The tone of Rebecca Walker's article is perceptive, calm and eloquent, not that of a woman crying out for expressions of sympathy and solidarity from strangers. She apparently has a good marriage with a loving and supportive husband and has at least mended fences with her father (although her next book is supposed to be an exploration into the complexities of her childhood). As I pointed out in my first comment, many of us have had periods of painful estrangement with a parent. That I did not either dwell on my empathy for her or support denouncing "radical feminism" because of her suffering has little or nothing to do with anything. I do not know Rebecca Walker well enough to truly feel her pain.
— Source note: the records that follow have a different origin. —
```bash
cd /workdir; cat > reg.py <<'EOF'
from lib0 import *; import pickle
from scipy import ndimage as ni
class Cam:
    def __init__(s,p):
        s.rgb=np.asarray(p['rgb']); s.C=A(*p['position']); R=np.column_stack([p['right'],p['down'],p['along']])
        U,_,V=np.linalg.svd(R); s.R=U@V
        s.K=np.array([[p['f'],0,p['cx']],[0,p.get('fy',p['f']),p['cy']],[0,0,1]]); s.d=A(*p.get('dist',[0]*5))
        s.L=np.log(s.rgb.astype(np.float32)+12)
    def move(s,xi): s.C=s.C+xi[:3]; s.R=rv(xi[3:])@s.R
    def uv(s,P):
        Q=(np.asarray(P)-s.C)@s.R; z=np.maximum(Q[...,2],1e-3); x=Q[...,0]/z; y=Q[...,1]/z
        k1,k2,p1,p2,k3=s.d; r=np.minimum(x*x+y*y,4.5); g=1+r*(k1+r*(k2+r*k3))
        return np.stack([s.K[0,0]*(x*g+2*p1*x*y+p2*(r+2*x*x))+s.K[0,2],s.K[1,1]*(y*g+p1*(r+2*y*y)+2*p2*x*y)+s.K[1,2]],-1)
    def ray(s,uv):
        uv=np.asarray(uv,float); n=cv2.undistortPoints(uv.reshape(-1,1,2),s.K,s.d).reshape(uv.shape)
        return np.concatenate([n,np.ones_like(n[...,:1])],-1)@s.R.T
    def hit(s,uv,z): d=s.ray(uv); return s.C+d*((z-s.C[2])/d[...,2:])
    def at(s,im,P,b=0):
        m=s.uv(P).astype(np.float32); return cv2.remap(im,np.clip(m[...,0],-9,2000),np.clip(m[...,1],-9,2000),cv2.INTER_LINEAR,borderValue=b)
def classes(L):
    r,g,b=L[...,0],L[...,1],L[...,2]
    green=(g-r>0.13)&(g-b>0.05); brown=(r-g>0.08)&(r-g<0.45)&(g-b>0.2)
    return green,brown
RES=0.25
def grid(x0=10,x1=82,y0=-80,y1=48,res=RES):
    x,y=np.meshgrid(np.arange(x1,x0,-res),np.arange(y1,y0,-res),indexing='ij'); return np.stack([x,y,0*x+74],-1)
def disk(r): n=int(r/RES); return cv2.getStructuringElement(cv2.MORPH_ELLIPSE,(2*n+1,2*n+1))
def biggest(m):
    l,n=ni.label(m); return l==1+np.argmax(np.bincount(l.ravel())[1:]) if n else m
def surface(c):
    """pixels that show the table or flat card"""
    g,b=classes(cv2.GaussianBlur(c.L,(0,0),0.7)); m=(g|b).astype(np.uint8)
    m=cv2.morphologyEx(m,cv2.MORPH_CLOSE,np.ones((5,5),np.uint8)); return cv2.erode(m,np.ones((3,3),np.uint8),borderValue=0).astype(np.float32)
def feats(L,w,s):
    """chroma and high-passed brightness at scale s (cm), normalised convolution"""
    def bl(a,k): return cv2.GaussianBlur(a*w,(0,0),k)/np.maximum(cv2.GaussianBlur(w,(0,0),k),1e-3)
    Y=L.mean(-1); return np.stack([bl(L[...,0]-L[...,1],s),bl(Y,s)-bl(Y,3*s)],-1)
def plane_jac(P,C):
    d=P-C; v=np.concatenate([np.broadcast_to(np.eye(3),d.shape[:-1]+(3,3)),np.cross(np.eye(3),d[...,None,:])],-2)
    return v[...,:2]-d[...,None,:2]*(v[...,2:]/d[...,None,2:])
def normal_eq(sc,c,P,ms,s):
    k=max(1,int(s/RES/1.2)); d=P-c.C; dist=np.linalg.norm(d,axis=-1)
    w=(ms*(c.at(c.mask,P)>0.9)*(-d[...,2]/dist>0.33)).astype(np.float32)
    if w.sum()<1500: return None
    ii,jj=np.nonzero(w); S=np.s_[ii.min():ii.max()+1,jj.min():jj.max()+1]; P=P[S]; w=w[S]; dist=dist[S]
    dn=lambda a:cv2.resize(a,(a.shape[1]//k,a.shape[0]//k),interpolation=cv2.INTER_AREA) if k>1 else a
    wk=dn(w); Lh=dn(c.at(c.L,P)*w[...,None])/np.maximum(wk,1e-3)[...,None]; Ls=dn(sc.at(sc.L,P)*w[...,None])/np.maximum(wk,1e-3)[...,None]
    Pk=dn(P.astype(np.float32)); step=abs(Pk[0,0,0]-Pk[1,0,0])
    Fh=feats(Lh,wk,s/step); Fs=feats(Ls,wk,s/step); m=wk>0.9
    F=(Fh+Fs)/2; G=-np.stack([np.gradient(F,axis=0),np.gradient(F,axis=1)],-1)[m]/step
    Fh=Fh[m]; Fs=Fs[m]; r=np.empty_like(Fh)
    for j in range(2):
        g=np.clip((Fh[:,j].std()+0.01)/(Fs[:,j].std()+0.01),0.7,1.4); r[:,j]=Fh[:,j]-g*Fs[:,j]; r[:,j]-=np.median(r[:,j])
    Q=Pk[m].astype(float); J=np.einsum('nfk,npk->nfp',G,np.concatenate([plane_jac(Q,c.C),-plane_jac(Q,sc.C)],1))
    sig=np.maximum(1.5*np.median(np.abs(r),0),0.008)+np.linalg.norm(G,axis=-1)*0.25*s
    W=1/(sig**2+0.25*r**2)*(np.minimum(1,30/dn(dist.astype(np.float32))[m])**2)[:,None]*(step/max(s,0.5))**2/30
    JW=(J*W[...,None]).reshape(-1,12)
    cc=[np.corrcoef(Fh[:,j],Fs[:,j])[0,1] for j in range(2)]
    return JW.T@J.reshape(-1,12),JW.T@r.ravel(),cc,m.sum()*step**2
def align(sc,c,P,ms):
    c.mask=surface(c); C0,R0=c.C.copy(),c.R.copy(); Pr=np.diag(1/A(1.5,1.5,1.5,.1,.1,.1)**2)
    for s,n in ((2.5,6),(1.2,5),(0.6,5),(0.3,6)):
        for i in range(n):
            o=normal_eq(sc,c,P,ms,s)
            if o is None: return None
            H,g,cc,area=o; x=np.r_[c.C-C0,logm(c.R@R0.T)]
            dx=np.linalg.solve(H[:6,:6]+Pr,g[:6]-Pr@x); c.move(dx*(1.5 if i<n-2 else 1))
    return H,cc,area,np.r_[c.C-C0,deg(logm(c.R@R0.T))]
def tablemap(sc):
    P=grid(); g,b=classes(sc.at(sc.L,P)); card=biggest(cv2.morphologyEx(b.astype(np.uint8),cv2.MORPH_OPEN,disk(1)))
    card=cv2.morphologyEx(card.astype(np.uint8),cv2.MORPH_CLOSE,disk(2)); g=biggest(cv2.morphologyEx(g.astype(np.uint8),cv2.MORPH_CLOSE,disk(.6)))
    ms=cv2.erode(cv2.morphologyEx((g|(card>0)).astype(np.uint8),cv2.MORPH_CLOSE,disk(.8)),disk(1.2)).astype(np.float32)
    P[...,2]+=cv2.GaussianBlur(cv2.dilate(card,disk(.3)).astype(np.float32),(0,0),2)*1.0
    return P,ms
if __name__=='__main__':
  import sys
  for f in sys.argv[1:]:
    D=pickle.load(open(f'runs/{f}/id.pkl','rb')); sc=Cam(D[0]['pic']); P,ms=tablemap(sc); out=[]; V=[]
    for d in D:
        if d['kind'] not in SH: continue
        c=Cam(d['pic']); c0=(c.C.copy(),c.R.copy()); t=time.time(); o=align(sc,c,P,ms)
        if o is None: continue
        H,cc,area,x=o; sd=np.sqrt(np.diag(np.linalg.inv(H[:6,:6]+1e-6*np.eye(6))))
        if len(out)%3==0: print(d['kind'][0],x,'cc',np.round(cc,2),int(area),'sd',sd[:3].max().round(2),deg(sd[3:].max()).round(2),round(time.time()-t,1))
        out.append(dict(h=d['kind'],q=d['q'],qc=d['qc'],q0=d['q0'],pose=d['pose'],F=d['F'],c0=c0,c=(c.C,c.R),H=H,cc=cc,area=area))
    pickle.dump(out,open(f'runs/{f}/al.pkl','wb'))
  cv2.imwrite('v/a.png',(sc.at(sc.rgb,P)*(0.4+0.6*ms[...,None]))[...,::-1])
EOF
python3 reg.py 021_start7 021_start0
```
In short, I have plenty of empathy for Rebecca Walker and her suffering but it is fundamentally beside the point.

The topic is how one's political (or artistic or religious) beliefs are, or are not, realized in their personal life, whether the result is good or bad and what bearing that has on how we view their politics, art or what-have-you. A parent who avows that parenting is, in itself, an evil vestige of a corrupt patriarchal system bent on exploiting women and children is a fool and if that is the extent of their contribution to discourse on the subject they would and should be ignored. Alice Walker, the writer and radical feminist certainly had more to offer than that caricature, whatever her own parenting was like. That she is shown to have been a cold and distant parent, too caught up in her political and artistic life to properly bond with and respond to the needs of her daughter, is a personal failing and undoubtedly hurt Rebecca. Knowledge of Rebecca's situation might well cause a re-examination of Alice Walker's writings. (Can't you just imagine the Oprah show that tries to bring them back together? Or where Oprah denounces Alice and embraces Rebecca?)

As for "the poison of Alice Walker-style radical feminism" being "expelled from our public discourse"; like the riots and militancy of many during the years of Black Power or, for a better example, the radical suffragettes fighting for the vote, sometimes it takes extreme measures to bring about a change that, once accomplished, no longer requires the same sort of radical efforts to maintain or continue. (See Rebecca Walker as part of the ongoing feminist experiment.)

Posted by: Chris White on May 6, 2008 6:29 PM



But to prove that a broken watch tells the right time twice a day:

“My father had come out of world war two and the Holocaust, my mother from the segregated South. Their attitude was, ‘The Gestapo isn’t after you, you’re not getting beaten up by mobs just for sitting at the lunch counter — what’s your problem?’ ” she says.

As someone who is trying to impress on teenagers that angsty temper-tantrums just trigger my obstinate streak and selective deafness, I can only applaud Walker on this (small) point.